Les véritables retrouvailles sont provoquées par le père Jules parti à la recherche de Juliette pour remettre Jean sur pied, Jean que la compagnie suspecte de ne plus commander l’Atalante. La détermination du fantasque vieillard n’a d’égale ici que sa toute nouvelle tranquillité. Il marche d’un pas étonnamment fluide et souple, presque mélancolique, qui tranche avec la frénésie qu’on lui connaissait jusqu’alors (lors de ses danses, de ses colères, de ses simulations de luttes), il s’assoit calmement sur un banc, croit reconnaître Juliette, puis reprend sa route.

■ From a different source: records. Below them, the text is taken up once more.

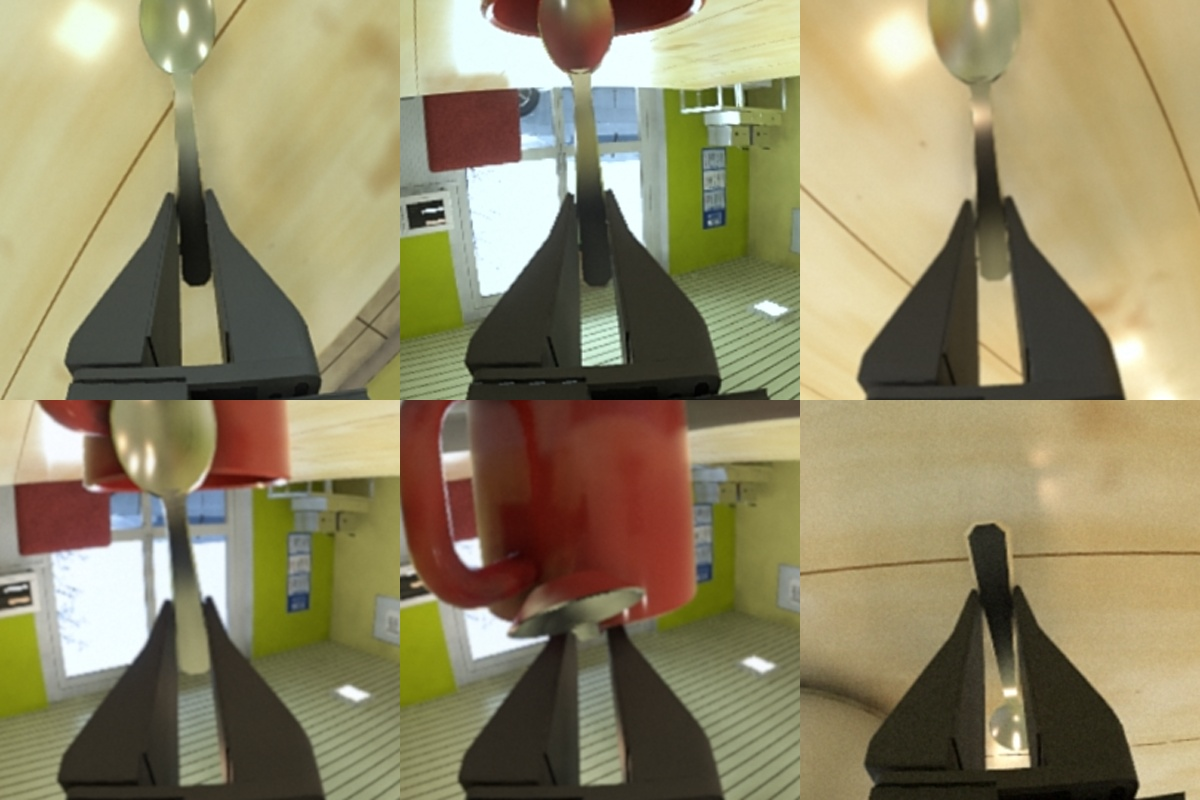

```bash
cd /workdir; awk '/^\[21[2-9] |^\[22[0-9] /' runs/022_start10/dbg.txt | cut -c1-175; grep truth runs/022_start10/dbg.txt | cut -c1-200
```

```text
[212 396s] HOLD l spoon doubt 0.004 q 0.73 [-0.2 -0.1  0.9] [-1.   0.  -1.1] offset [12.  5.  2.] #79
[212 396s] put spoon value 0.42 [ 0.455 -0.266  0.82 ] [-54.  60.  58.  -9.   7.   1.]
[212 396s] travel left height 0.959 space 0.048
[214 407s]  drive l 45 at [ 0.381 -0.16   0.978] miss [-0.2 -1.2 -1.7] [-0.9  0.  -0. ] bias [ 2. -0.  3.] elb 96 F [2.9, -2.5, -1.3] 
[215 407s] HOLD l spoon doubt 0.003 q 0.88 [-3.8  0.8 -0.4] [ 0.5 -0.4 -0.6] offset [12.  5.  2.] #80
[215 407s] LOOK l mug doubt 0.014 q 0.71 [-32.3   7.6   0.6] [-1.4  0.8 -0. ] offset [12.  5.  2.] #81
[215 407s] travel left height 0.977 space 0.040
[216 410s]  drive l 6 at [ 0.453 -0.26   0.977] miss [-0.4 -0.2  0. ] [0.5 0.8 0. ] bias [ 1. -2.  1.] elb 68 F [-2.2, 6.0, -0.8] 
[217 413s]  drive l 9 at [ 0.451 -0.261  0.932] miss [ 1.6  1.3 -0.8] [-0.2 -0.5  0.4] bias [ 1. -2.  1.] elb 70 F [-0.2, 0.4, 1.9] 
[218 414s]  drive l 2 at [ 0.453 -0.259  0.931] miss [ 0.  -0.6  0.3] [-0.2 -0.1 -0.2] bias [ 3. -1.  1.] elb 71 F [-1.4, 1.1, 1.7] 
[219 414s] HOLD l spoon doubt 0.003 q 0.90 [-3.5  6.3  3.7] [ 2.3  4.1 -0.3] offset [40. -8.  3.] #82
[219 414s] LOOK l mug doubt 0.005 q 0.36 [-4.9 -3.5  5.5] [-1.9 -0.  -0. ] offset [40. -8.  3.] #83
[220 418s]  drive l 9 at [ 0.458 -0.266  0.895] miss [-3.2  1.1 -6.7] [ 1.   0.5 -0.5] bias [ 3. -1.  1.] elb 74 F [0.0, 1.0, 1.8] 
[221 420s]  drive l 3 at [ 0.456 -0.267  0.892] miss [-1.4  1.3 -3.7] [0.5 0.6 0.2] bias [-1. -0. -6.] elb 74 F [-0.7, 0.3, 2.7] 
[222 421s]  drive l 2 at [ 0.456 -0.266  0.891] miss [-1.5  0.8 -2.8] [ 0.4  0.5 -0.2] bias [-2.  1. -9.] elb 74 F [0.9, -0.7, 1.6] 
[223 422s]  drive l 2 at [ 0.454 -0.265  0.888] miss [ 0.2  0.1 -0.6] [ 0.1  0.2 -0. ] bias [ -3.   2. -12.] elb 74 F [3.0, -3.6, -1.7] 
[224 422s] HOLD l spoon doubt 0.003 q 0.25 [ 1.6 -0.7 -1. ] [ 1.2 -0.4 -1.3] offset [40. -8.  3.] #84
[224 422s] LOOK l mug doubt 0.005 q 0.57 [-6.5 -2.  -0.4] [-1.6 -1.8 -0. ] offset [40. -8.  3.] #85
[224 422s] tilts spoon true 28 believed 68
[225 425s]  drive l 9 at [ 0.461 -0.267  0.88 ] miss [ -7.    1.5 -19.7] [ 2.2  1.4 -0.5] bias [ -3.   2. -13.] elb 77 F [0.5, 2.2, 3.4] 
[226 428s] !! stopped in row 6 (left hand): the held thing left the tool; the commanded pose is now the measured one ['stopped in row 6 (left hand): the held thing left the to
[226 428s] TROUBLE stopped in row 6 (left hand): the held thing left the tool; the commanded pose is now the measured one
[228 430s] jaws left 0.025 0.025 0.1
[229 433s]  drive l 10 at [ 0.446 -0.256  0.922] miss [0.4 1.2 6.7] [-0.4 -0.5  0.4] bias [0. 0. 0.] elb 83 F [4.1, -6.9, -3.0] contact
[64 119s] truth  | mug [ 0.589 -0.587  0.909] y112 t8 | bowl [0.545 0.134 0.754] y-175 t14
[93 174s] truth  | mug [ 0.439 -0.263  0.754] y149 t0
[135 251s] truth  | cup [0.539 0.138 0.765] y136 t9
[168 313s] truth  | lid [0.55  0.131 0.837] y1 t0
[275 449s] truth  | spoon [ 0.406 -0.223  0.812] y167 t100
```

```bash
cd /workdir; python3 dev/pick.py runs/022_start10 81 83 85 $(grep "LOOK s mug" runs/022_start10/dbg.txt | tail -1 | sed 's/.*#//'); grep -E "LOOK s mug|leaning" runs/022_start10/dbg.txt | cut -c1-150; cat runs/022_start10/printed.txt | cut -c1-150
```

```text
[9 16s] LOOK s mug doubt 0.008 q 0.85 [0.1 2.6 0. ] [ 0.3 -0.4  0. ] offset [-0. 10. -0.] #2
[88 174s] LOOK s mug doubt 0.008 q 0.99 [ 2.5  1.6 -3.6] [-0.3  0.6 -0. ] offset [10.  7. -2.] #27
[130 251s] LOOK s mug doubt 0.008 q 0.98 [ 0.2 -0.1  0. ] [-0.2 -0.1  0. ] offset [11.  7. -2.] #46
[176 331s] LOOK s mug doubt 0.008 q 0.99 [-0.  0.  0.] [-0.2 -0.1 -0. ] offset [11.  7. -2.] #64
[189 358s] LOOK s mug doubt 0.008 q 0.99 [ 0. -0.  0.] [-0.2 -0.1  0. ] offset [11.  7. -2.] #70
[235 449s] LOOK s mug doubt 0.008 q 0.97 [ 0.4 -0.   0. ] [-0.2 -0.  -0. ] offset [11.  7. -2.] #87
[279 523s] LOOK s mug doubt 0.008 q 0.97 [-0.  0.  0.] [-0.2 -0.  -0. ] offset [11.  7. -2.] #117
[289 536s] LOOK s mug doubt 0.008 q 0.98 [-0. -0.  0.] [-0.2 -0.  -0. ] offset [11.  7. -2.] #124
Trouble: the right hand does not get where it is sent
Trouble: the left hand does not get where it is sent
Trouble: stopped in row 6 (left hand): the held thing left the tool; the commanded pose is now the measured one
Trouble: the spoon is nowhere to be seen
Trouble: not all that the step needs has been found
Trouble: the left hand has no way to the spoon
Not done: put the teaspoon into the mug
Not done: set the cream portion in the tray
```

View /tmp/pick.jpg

Juliette entre de son côté dans une boutique de musique pour écouter « Le chant des mariniers » qui lui rappelle Jean. Vigo nous propose alors un plan du haut-parleur extérieur qui balaie l’espace comme pour laisser se diffuser toute la tristesse de Juliette, comme pour appeler aussi le père Jules qui apparaît de l’autre côté de la vitrine. La magie opère, le père Jules entre dans le magasin, ôte sa casquette, laisse apparaître ainsi le reflet de son visage que Juliette reconnaît immédiatement, puis il retrouve toute sa gaillardise et enlève sur ses épaules la jeune femme qui se laisse prendre au jeu.
Sur l’Atalante, le mousse indique à Jean que le père Jules est allé chercher Juliette. Emu, le patron sort de sa léthargie, il se prépare, se lave, se rase et retrouve enfin lui aussi toute sa vitalité. Il range un peu, passe un chiffon rapide sur quelques meubles. Un montage alterné puis convergent (quand le mousse annonce qu’ils arrivent) mêle alors les plans de Jean qui attend et ceux de Juliette qui approche avec le père Jules. Les retrouvailles vont donc bientôt avoir lieu, au sein même de l’histoire, et plus seulement en rêve. Les deux amants sont maintenant face à face, dans le bateau. Le temps est suspendu quelques secondes, puis tous les deux s’abandonnent enfin à leur désir et à leur joie : un désir qui avait déjà été capable de les réunir malgré l’éloignement, et qui maintenant, toujours aussi intense, les renverse littéralement. Le montage alterné a ainsi réuni dans la même joie collective des personnages isolés dans leur propre solitude tout en résolvant le drame du film. L’Atalante navigue à nouveau, le plan aérien qui clôt le film ne fait qu’abandonner maintenant le bateau à ses propres aventures.
La séparation et les différentes retrouvailles de Jean et Juliette décrivent un mouvement très éloquent que la réalisation de Vigo trace avec beaucoup d’intelligence. En effet, grâce à son traitement de la lumière, du son, des mouvements de caméra, grâce à la mise en scène des corps et au montage parallèle qu’il a dirigé, le cinéaste parvient à nous faire éprouver la séparation des personnages bien qu’ils soient encore présents dans le même lieu (la péniche). Le récit (le départ de Juliette) ne fait finalement qu’actualiser ce que le spectateur a déjà senti et compris. Ensuite, grâce à la surimpression puis au montage des correspondances, Vigo parvient à réunir les personnages malgré leur éloignement : il laisse ainsi s’exercer toutes les puissances du désir. Enfin, grâce à un montage alterné convergent, il ne fait qu’actualiser au sein de l’histoire elle-même (Les montages alternés et convergents sont des montages dramatiques, strictement narratifs) ce que le rêve et le désir avaient déjà préfiguré et suggéré de façon hautement poétique.